Les Trente Glorieuses (européo-nord-américaines) reposaient sur l’exploitation des pays colonisés, sur l’oppression des femmes, sur le saccage des ressources naturelles, etc. D’autres parmi ces critiques s’en tiennent à des ritournelles de complaintes en soulignant, ici encore non sans bonne raison, toutes les évolutions négatives caractérisant le moment présent. Ces deux attitudes nous enferment dans le capitalisme (parce qu’on ne croit pas sérieusement à la perspective d’un post-capitalisme) ou dans un extractivisme ignoré au nom d’un privilège accordé aux questions sociales, envisagées dans un cadre étroitement occidentalo-centré.

Notre parti-pris, avec ces deux numéros de Multitudes, c’est de dire au moins trois choses.
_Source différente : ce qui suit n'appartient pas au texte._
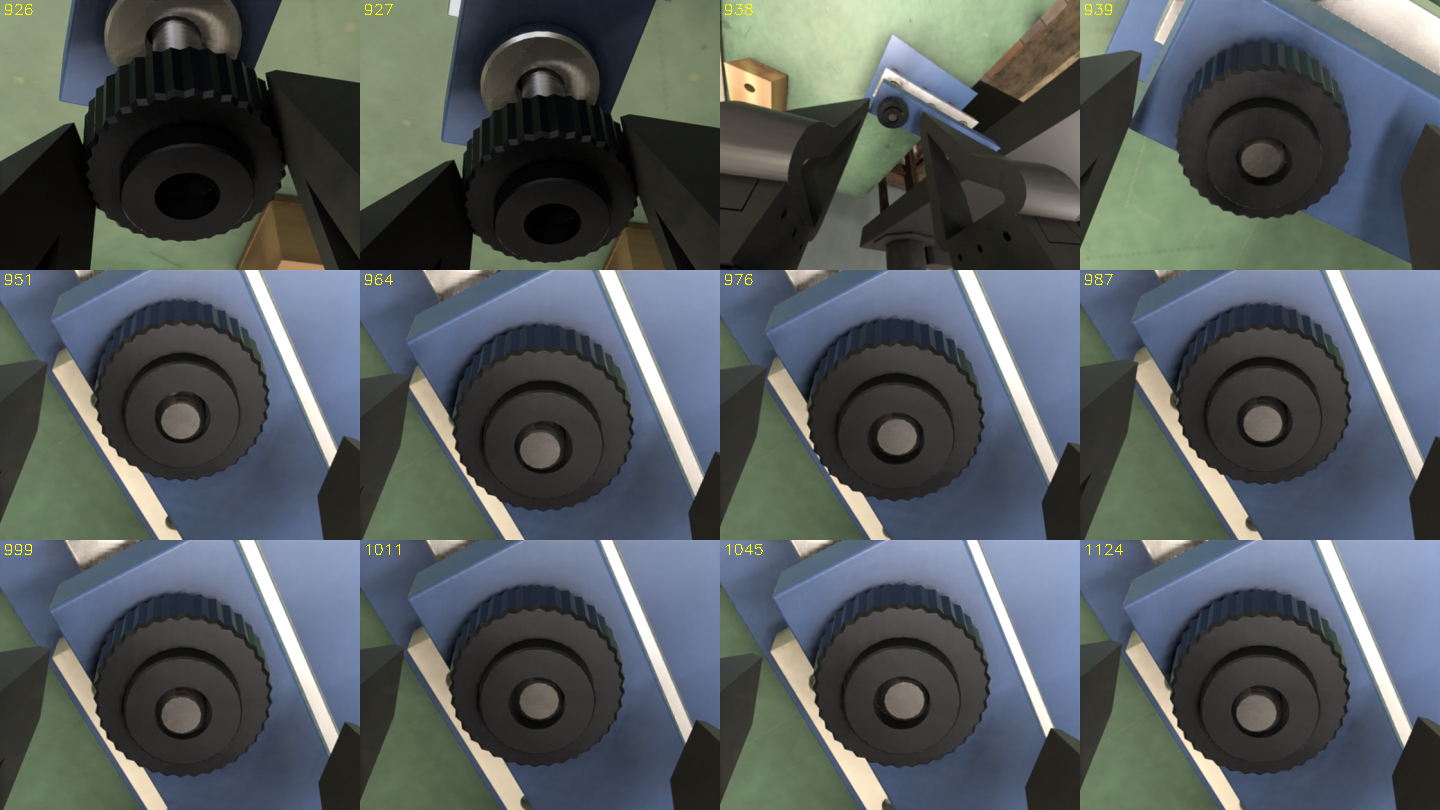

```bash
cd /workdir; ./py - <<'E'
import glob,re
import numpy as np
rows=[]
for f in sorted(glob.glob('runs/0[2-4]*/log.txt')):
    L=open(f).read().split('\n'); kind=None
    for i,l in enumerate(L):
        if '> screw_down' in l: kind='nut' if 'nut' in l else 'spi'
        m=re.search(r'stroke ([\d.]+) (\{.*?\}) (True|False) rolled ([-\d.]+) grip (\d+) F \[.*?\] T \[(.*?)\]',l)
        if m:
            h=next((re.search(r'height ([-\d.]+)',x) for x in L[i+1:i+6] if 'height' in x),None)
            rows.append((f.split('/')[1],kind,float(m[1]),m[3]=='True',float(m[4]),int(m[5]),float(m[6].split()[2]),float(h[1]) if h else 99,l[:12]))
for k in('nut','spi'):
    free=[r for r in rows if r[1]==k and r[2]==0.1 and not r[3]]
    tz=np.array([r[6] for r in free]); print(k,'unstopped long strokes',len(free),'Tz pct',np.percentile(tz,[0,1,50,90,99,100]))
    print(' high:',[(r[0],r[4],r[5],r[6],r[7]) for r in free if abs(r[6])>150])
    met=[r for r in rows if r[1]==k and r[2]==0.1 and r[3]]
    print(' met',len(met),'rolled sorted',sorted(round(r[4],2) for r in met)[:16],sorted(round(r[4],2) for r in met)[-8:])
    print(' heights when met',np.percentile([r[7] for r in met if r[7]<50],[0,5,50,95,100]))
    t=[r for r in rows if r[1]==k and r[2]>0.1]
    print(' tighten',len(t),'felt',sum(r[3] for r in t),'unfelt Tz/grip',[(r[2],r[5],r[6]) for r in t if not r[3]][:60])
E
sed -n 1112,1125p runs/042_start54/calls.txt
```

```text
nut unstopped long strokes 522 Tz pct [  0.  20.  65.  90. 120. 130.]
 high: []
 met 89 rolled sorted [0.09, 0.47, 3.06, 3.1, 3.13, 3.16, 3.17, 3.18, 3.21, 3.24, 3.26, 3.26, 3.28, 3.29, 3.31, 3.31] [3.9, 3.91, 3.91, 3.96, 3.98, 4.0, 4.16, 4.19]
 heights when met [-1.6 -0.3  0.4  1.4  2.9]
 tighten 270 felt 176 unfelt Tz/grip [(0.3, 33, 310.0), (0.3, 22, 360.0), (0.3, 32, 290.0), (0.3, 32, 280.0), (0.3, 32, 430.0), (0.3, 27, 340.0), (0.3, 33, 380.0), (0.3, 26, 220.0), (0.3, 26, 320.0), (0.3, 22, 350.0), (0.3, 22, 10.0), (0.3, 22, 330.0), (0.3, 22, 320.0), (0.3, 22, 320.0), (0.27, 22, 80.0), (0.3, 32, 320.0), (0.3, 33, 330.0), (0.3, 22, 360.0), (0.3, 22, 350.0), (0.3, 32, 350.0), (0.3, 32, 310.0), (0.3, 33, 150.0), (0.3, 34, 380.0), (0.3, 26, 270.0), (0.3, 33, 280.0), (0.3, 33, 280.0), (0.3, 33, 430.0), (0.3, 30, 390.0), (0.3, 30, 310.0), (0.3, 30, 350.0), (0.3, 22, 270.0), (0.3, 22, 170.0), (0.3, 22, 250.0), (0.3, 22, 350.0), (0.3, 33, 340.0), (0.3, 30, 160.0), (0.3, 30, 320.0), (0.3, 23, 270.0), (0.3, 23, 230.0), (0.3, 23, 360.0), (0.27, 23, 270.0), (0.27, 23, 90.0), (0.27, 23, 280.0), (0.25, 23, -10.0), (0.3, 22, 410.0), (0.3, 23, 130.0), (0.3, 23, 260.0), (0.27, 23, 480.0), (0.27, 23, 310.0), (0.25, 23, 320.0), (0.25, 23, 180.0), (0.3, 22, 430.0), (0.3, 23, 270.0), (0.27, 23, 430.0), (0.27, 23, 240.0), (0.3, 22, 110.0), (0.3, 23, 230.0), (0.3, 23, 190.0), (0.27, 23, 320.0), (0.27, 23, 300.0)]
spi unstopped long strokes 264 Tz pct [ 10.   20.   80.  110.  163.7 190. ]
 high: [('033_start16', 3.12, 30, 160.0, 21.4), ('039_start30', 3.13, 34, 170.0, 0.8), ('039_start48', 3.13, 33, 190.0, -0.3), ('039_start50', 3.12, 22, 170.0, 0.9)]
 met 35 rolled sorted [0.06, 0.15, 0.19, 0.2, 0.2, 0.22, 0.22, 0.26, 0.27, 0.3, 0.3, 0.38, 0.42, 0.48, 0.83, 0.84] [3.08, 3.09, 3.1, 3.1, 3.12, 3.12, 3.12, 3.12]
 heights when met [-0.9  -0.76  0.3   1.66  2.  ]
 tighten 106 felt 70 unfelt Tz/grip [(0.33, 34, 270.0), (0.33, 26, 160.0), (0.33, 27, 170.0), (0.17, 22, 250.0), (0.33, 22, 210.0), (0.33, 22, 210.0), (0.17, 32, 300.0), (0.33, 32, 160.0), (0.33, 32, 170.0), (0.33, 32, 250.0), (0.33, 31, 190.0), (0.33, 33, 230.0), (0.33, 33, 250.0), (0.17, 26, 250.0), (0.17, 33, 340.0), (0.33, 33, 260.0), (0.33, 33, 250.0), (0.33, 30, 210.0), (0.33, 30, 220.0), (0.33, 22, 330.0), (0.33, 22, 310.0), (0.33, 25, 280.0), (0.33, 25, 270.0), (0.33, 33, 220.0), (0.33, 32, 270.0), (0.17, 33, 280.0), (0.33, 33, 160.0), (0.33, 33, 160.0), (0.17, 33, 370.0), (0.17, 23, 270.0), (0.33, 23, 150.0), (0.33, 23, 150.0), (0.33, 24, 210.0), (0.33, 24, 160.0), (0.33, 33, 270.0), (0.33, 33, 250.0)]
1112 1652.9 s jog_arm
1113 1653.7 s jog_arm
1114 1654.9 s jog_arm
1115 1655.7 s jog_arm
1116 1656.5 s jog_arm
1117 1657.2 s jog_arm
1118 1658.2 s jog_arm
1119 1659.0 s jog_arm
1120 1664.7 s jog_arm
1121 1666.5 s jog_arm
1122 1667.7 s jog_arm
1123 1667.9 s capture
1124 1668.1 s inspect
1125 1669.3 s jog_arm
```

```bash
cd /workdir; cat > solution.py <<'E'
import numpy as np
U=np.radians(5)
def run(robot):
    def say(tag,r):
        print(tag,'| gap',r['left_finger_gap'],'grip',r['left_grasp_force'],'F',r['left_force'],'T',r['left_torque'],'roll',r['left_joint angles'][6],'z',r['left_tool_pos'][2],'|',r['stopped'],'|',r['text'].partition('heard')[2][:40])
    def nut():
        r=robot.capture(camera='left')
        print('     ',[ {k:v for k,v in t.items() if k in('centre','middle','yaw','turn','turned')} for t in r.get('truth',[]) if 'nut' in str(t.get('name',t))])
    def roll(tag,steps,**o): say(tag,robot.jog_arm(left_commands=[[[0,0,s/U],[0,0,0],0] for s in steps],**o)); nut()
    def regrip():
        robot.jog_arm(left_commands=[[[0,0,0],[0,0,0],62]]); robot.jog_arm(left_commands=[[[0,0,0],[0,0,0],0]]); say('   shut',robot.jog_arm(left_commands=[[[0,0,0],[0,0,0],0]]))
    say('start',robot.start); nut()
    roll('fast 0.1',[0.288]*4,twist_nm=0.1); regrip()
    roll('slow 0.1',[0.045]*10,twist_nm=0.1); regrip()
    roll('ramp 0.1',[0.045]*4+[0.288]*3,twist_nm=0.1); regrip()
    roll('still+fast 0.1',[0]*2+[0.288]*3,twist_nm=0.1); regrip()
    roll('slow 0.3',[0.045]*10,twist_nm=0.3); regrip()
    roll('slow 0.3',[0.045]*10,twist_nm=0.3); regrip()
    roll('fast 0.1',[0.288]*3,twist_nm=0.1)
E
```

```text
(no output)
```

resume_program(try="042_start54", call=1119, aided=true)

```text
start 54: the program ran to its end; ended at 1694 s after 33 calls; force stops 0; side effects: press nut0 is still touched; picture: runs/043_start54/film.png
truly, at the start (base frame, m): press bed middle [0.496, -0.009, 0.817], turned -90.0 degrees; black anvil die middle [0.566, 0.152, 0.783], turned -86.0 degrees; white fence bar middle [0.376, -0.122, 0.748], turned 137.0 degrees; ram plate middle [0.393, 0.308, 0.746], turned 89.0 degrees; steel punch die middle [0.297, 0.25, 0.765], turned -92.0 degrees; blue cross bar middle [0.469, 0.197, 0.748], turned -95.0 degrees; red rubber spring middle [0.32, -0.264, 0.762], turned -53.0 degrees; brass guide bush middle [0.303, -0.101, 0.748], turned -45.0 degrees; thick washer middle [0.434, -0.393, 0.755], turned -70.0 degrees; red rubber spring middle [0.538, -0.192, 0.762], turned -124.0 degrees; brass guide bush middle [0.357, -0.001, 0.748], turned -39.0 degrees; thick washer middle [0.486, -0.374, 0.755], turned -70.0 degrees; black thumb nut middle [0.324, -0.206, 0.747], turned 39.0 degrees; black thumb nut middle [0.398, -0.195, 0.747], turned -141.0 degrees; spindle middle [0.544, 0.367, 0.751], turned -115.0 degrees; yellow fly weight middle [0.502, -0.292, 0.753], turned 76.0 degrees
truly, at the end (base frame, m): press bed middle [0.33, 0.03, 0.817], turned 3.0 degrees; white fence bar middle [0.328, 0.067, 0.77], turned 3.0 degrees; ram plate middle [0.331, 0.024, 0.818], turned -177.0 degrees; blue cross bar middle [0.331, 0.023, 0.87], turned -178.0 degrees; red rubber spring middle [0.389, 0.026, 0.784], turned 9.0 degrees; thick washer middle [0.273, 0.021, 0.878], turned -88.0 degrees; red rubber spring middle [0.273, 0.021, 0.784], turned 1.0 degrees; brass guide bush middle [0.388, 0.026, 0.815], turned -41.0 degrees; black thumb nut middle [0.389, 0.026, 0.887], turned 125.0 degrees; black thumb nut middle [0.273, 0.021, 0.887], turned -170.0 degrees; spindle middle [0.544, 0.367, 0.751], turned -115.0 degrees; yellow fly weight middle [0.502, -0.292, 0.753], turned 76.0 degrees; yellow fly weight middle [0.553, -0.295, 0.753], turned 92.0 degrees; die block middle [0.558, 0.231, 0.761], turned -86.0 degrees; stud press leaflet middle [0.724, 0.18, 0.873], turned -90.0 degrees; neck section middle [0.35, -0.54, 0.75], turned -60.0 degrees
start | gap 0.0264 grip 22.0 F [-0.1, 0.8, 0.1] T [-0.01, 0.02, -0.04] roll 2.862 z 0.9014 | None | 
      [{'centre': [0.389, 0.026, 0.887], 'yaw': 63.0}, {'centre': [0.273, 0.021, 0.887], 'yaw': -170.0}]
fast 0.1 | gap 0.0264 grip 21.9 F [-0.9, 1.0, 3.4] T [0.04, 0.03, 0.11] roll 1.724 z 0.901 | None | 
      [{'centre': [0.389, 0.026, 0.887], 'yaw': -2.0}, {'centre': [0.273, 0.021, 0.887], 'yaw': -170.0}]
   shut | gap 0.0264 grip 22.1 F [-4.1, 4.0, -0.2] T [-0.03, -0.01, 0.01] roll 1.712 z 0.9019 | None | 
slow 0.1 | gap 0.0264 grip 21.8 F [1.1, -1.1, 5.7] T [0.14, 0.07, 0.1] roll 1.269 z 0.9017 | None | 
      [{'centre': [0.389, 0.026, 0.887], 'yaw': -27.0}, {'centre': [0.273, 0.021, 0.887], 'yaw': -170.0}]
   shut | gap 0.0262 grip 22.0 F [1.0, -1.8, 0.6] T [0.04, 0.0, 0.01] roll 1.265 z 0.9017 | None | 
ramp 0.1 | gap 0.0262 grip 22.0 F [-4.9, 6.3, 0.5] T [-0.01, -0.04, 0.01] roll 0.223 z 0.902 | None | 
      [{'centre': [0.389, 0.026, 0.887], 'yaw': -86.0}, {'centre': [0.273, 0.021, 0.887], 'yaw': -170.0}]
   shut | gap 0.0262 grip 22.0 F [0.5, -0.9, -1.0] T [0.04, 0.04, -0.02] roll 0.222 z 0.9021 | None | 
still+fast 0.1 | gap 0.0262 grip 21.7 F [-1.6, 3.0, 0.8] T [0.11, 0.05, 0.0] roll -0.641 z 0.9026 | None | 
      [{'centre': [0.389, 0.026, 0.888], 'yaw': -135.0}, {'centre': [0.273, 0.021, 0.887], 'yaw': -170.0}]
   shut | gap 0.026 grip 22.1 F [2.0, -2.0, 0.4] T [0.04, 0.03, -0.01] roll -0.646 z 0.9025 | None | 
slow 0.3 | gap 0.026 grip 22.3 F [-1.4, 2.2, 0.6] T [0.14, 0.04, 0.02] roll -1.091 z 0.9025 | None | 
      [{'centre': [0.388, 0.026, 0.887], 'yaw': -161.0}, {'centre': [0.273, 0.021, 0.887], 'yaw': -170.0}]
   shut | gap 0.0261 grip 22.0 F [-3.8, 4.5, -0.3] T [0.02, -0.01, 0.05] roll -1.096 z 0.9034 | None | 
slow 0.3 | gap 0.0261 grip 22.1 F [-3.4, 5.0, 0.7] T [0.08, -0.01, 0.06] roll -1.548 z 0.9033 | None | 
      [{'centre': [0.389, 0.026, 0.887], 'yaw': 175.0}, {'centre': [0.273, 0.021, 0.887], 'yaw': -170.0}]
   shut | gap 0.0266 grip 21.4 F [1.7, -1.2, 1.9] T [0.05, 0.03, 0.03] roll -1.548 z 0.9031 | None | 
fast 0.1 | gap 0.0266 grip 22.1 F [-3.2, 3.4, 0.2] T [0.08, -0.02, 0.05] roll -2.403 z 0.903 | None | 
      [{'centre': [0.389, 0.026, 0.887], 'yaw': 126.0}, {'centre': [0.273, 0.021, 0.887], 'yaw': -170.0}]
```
D’abord, le post-capitalisme n’aura pas à être inventé de toutes pièces à partir du rien (le lendemain matin du grand soir où les marchés boursiers se seront enfin effondrés dans l’affaissement des États-Nations). Il y a déjà des pratiques, des solidarités, des relations post-capitalistes qui se sont mises en place aussi bien localement (AMAP – Association pour le Maintien d’une Agriculture Paysanne –, ZAD, associations de quartier) que globalement (sensibilités et législations environnementalistes).

Ensuite, le post-capitalisme ne relève pas de la rupture qui fera basculer un système passé dans un système futur. L’histoire est à envisager comme une superposition de strates, plutôt que comme une succession d’états. Le capitalisme restera présent comme une strate sur laquelle se déploiera une autre strate, dont certains linéaments sont déjà en place depuis des décennies ou des siècles.

Enfin, c’est peut-être dans les développements les plus « avancés » du capitalisme qu’il faut aller chercher les clés de ce qui se construira sur lui, et en partie contre lui. Dans le numérique, dont les logiques de déploiement superposent aux classes habituelles du capitalisme (les travailleurs vs les capitalistes) de nouvelles classes, que McKenzie Wark, dans le n° 70, appelle « classe hacker » vs « classe vectorialiste ». Dans les dérivations les plus folles de la finance, qui remettent complètement en cause ce que nous imaginons être des rapports de « propriété », des estimations de « valeurs », des mesures de « productivité » : tous ces fondements de l’idéologie capitaliste sont d’ores et déjà laminés par les réalités (démentes) des produits dérivés de la finance, bien plus radicalement que par les slogans nostalgiques des manifestations de rue.

Dans ces domaines, il faut suivre, explorer et expérimenter (prudemment et humblement, mais sans peur ni tabou) les puissances de l’abstraction qui ont donné aux humains une capacité aussi admirable et aussi terrifiante à recombiner leurs environnements. Si nous nous présentons comme une revue de politique, de sciences sociales, de philosophie et d’arts, c’est que nous croyons que seules les inventions créatives, collectives, politiques, qui émanent des pratiques artistiques – indissociablement sensibles et conceptuelles – peuvent nous réorienter par rapport aux évolutions actuelles du capitalisme.

Le post-capitalisme sera ce qu’en font déjà et ce qu’en feront demain les collectifs activistes et artivistes qui expérimentent de façon à la fois critique et enjouée les puissances de l’abstraction tout en relevant le défi des richesses de la concrétude.